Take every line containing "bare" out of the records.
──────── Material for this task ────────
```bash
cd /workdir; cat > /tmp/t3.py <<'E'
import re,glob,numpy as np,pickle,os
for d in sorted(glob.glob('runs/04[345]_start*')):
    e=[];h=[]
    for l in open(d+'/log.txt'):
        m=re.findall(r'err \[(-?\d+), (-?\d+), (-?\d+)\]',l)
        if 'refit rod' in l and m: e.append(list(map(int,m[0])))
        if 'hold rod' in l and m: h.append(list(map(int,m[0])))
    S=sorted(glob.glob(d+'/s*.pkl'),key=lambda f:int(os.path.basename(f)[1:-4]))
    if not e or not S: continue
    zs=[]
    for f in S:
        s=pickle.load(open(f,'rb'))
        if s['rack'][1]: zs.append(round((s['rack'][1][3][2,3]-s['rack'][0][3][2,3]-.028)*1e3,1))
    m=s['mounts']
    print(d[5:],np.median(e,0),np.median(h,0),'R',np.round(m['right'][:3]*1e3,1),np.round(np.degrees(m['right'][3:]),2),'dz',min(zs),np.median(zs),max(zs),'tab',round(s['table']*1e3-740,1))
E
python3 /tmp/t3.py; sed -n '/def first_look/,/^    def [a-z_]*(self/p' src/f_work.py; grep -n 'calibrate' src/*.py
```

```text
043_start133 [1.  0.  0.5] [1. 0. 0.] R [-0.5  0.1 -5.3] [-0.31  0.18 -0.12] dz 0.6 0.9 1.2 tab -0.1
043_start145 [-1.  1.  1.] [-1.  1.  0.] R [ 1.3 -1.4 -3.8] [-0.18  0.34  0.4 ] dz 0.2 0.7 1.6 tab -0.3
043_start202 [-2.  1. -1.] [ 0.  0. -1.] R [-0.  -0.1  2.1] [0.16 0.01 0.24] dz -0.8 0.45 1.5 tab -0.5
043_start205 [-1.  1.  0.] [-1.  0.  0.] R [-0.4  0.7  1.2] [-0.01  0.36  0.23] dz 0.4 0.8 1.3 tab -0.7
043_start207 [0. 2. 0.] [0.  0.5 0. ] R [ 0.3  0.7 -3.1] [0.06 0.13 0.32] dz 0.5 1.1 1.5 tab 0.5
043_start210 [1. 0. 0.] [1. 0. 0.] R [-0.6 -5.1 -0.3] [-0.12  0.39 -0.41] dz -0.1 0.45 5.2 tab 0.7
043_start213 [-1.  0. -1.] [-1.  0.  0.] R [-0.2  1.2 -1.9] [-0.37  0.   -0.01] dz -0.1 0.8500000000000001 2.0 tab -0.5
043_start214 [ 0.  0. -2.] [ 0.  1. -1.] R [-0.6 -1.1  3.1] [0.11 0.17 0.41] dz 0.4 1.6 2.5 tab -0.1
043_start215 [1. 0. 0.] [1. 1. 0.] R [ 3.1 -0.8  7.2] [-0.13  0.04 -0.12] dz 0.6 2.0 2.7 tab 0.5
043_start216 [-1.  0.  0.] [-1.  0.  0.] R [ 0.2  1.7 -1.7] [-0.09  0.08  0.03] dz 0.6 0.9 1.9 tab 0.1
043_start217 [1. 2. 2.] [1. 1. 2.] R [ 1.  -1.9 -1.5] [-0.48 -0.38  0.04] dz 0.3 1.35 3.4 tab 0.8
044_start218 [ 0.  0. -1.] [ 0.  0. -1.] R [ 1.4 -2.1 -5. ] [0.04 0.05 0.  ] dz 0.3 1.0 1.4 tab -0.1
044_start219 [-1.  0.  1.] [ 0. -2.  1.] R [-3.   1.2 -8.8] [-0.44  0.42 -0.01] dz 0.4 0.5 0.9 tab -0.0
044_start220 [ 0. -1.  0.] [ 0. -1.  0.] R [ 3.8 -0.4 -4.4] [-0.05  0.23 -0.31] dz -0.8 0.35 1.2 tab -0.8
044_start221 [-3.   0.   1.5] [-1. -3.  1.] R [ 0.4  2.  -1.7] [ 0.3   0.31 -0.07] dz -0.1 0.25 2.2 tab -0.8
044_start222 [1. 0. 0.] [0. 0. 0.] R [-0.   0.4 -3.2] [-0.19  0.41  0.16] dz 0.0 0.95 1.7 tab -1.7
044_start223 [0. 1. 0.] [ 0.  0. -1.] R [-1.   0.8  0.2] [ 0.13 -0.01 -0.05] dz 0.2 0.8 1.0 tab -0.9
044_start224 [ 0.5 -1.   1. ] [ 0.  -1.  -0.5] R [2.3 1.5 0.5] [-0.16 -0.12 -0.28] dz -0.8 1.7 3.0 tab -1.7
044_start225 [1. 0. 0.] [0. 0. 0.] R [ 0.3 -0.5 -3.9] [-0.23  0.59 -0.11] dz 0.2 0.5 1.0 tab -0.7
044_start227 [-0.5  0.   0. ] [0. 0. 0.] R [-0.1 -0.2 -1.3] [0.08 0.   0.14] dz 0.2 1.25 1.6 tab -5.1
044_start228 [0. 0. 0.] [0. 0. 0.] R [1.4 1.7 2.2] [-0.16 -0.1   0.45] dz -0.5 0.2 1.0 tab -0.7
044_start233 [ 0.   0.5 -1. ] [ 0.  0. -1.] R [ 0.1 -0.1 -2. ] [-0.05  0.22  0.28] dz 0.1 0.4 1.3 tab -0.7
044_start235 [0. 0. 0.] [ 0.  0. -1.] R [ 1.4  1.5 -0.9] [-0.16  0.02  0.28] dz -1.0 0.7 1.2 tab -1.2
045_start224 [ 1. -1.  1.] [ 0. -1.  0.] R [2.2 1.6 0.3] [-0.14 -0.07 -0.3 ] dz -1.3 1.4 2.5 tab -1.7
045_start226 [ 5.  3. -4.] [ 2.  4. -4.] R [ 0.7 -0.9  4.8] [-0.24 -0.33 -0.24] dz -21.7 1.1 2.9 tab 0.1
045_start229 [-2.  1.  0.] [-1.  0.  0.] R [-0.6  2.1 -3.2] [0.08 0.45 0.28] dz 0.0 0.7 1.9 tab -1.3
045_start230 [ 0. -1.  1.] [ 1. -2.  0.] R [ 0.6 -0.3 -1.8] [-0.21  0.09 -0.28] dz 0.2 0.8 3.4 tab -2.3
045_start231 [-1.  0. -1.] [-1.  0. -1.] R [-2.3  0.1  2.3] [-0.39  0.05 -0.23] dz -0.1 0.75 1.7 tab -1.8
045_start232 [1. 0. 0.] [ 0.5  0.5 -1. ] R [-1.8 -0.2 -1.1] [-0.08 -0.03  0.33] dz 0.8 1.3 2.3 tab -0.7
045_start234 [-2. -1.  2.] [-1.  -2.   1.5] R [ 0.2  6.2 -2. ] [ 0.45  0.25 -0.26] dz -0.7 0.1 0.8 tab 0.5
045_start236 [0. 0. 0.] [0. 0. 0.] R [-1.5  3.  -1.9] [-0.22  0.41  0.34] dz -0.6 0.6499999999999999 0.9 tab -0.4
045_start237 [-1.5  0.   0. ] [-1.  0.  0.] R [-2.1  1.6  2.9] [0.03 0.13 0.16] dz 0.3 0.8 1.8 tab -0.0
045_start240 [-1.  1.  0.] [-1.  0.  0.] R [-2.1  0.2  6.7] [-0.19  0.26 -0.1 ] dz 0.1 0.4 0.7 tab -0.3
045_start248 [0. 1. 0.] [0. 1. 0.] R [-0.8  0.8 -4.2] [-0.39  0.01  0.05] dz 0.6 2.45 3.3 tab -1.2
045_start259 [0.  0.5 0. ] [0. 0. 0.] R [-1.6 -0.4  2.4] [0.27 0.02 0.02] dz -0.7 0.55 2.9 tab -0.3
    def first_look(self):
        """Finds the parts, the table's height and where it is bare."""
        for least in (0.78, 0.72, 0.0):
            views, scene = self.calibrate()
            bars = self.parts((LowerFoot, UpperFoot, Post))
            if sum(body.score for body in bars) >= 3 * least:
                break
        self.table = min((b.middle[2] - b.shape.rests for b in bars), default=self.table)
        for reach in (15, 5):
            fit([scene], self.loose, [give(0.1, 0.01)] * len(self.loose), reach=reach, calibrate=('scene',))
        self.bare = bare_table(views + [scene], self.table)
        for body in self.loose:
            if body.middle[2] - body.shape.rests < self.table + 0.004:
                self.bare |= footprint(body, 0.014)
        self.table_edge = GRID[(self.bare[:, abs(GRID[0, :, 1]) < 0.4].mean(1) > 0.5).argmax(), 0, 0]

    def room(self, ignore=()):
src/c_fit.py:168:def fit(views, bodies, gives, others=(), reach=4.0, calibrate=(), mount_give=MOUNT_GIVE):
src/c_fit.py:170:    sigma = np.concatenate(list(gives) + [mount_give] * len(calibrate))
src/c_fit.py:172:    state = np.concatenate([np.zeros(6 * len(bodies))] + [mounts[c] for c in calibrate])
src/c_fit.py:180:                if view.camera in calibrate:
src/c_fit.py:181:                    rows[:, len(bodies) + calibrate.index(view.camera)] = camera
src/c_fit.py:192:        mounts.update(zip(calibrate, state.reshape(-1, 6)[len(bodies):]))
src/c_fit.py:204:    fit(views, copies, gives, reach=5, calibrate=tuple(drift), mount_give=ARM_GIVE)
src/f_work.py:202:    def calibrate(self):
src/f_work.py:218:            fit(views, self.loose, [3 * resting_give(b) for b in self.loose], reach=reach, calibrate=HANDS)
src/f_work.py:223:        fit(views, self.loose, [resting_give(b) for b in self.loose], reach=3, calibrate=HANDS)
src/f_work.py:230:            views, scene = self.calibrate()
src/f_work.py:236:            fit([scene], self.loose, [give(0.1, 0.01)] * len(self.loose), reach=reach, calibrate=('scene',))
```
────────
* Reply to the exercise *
        """Finds the parts, the table's height and where it is bare."""
        self.bare = bare_table(views + [scene], self.table)
                self.bare |= footprint(body, 0.014)
        self.table_edge = GRID[(self.bare[:, abs(GRID[0, :, 1]) < 0.4].mean(1) > 0.5).argmax(), 0, 0]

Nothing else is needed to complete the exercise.